From the early 1900s through 1917, Wissotzky Tea Company was the largest tea company in the world. Following the Bolshevik Revolution, in 1917 all private businesses in the Russian empire were immediately nationalized by the government, yet it took two more years to complete the takeover of Wissotzky Tea. This is mostly due to the social benefits provided by the company to their many employees.

In 1917 the company gradually ceased its operations in Russia, and the Wissotzky family emigrated to the U.S and Europe, opening branches in Italy, Danzig, Poland, and additional European countries.

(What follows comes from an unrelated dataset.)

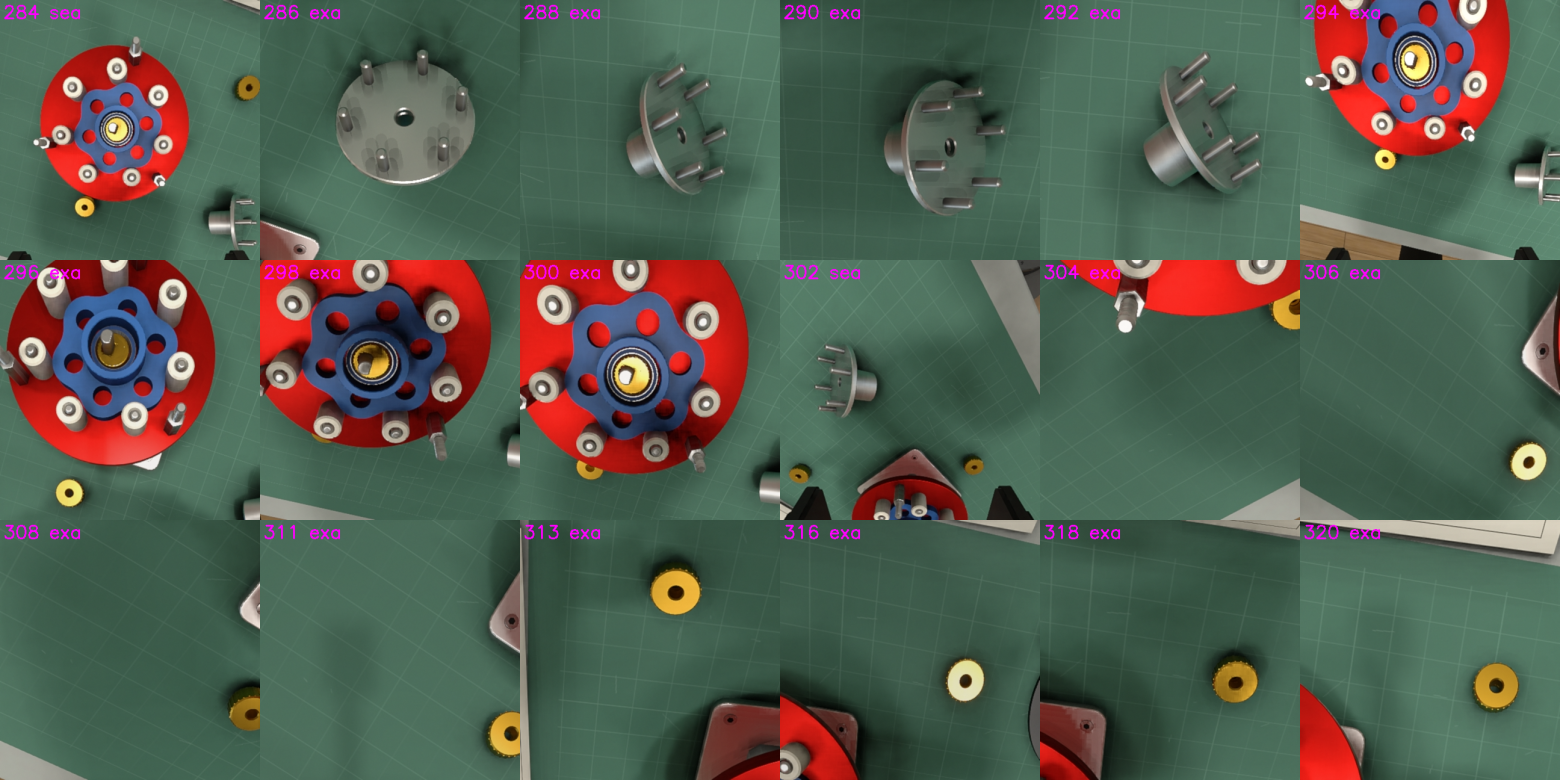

In the years following the Russian Revolution, Wissotzky Tea Company activities centered in London as its headquarters where it was managed by Boris Lourie and in Danzig, Poland. The operation in Danzig was run by Alexander Chmerling and Solomon Seidler, a tea specialist and scion of the Wissotzky family. Due to the vast emigration from Russia, the Polish facility catered to the demand for the tea they were accustomed to back home.